死肉再生レジェネラスィョン・ドゥ・ラ・ヴィヤーンド・モール!」


 女が声色を低くし、そう唱えた瞬間、魔法陣に散らばる肉の塊がウヨウヨと動き出した。


「ギュオォォォーンッ!」


 ウィンプルと呼ばれる白い頭巾と、黒いベールを被った修道女の頭部が唸り出す。


 カッとその両目を見開いた頭部に、血に染まった肉片が次々に接合されていく。


「おーほっほっほ! カモーンカモカモ! エ・ク・ス・タ・シィィィーッッッ! 麗しの修道女、アイゼルネ・ユングフラウ、ただいまこの地に蘇えりましてございます!」


 傷一つ無い、綺麗な裸体をさらけ出した赤髪の修道女が、スキニング・キャットの傍らで玉座に向かい跪く。


「ふん! 愚か者めが! 貴様など生かしておく値打ちも無いわ!」


 玉座の女が赤い切れ長の瞳を吊り上げ、低い声で修道女を怒鳴り付ける。


「とくと味わうがいい! 永遠に切り裂かれる苦しみを! 出でよ! 永久に咲く真紅の薔薇ラ・ローズ・ルージュ・エテルネル!」


 女がそう唱えた瞬間、女の着ている深紅のドレスの胸元から、一輪の赤い薔薇がパッと咲き出した。


「薔薇の花にバラバラに切り裂かれるのが貴女にはお似合いですわっ! 未来永劫に切り裂かれておしまいなさいな! くそったれ修道女めが!」


 やや甲高い声に戻った女が胸の一輪の薔薇を引き抜き、眼下の修道女にヒュッと投げつける。


「あぁんっ! わたくしの身体の中に真っ赤な薔薇が吸い込まれてイクうっ? あぁんっ! 感じちゃいますエ・ク・ス・タ・シィィィーッッッ! わたくしの身体が赤い赤い薔薇と融合していくこの感覚っ! なんとも言えず快感超絶エ・ク・ス・タ・シシシイイイーッッッ!」


 裸身の修道女の胸の中へと、投げつけられた一輪の薔薇が吸い込まれていく。


 アイゼルネ・ユングフラウはまさに恍惚の表情を浮かべ、その裸体をよじらせながら、喘いだ。


「ひえっ……キモいですね……」


 傍らでスキニング・キャットが口を歪めて苦笑する。


「おうふっ……」


 突然、赤髪の修道女が口から吐血した。


 ゴボゴボと大量に血を吐き出す修道女の、その裸体の内側から肉を突き破るように幾つもの真紅の薔薇の花弁が顔を出す。


「あぎやあああああぁぁーッ! ぎぃやあああああぁぁーッ! うぐがあああああぁぁーッ!」


 蕾から一枚一枚の花弁が、肉を突き破りながら花開く度に、アイゼルネ・ユングフラウの絶叫が響き渡る。


 その頭部から足の爪先に至るまで、裸身の修道女の身体中のあちこちから咲き乱れる真紅の薔薇が血飛沫に染まっていく。


 修道女から飛び散る大量の血は、薔薇の花弁を鮮やかな赤に染め上げるだけでは止まらなかった。


「うふふ。
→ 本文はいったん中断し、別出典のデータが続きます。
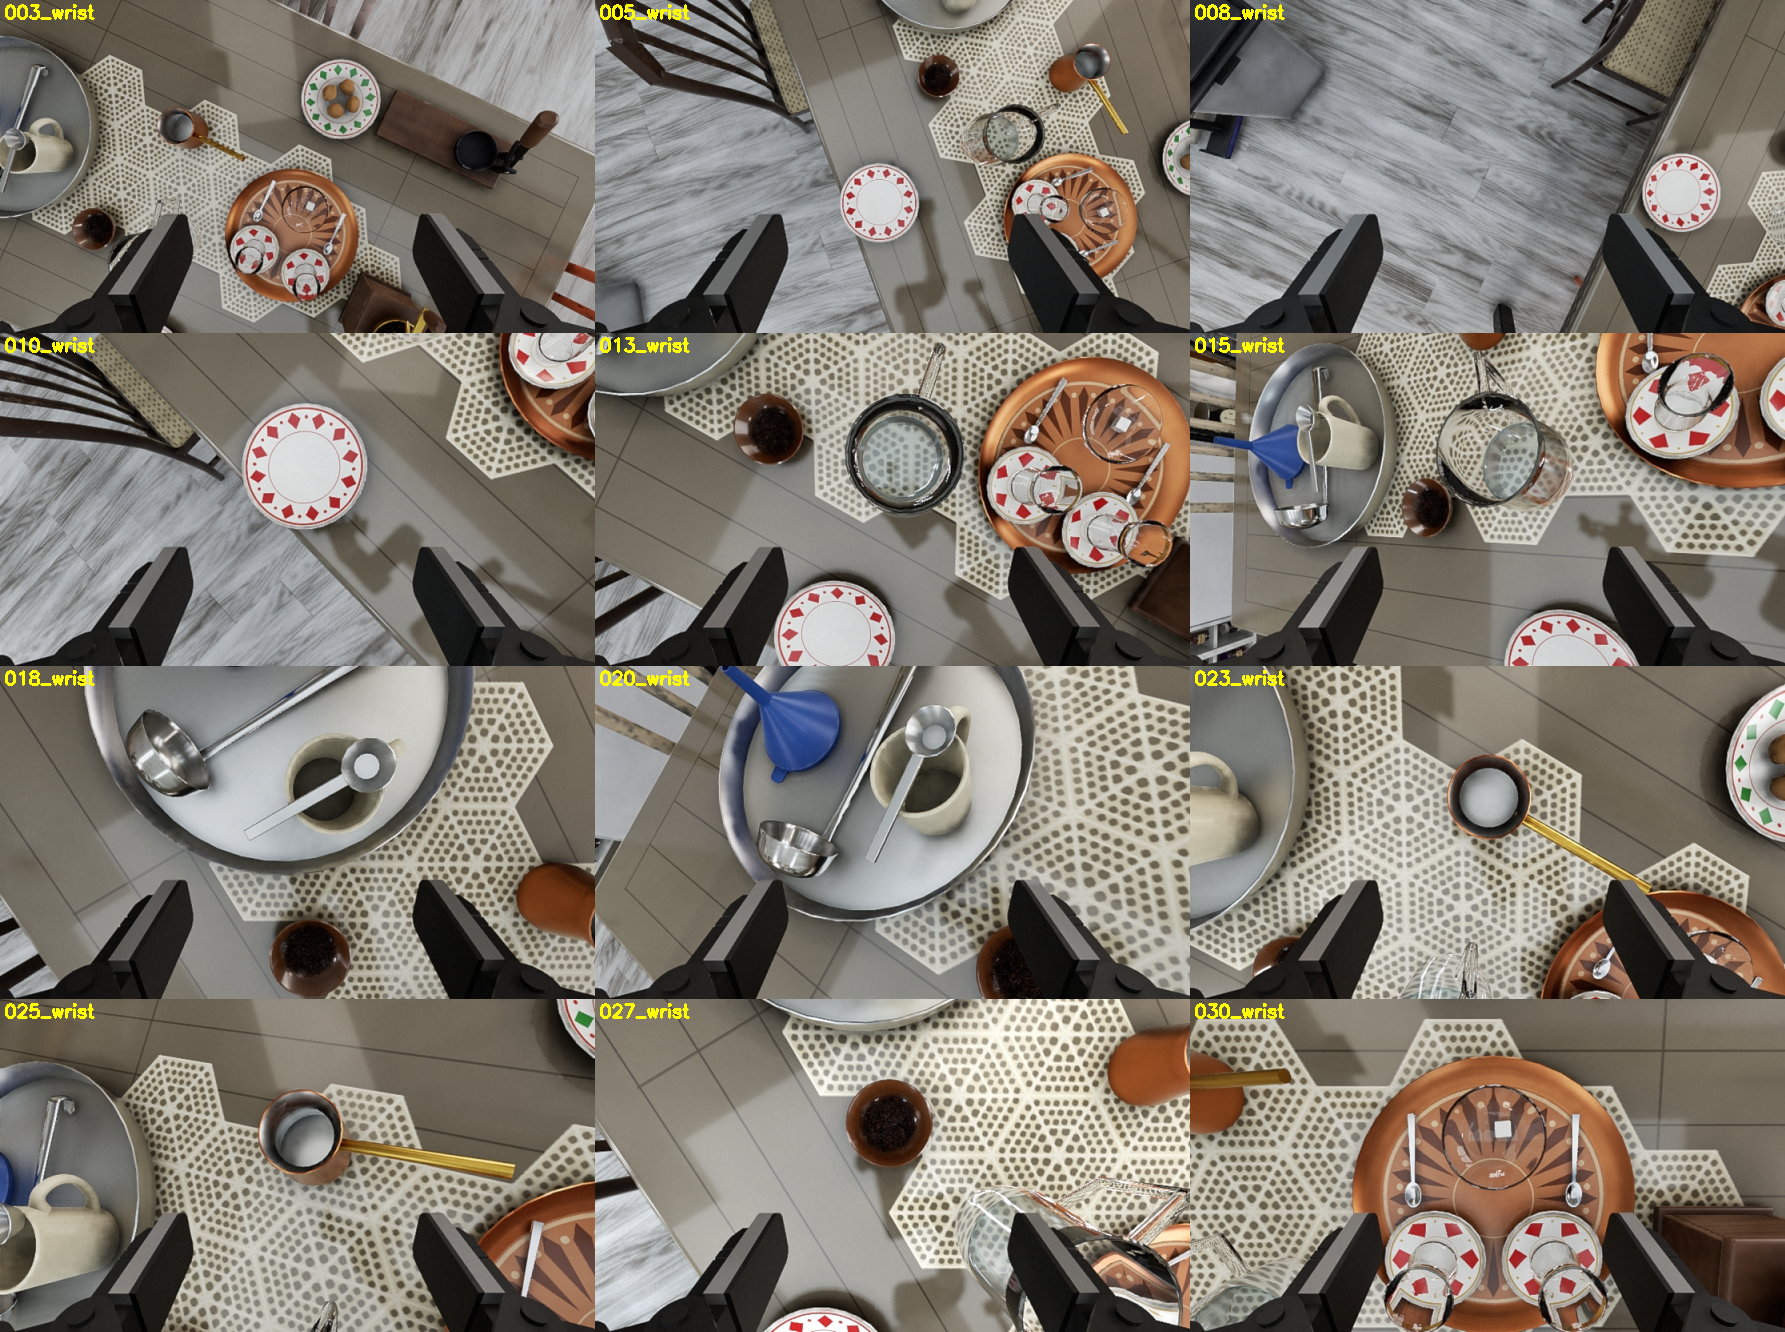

人間の血で染め上げた妾の深紅のドレスが、この間抜けなシスターの返り血のおかげでより一層紅く染まっていきますわね……」


 玉座に腰掛ける女の元にまでアイゼルネ・ユングフラウの返り血が散る。


 女が着る深紅のドレスともども玉座のその全体を修道女の血飛沫が染める。


「わたっ、私が仕立屋に新調させたばかりの執事服がっ! ああっ! せっかくの一張羅が台無しです!」


 御前のスキニング・キャットもその全身に修道女の血を浴び、慌てふためいている。


「ぎぃやあああああぁぁぁぁーッ! 超絶絶頂エ・ク・ス・タ・死・死・死・死ィィィーッ!」


 断末魔の叫びとともに、修道女の全身の肉が、肉片となってバラバラと崩れ落ちていく。


 床に敷かれた深紅の絨毯に血に塗れた死肉の塊が散乱する。


「うふふふ。妾の薔薇たちがそれはもう気高く美しく咲き誇っておりますわね……」


 玉座の女が散乱した肉片を見やり微笑む。


 アイゼルネ・ユングフラウのバラバラになった肉の塊から、幾本もの真紅の薔薇が煌びやかに咲き乱れていた。


「復活させておきながら、切り刻むとはなんと酷い……」


 キャットが無数に咲く薔薇の花弁と、その下に無残に散る血に塗れた肉片を見やり、震える。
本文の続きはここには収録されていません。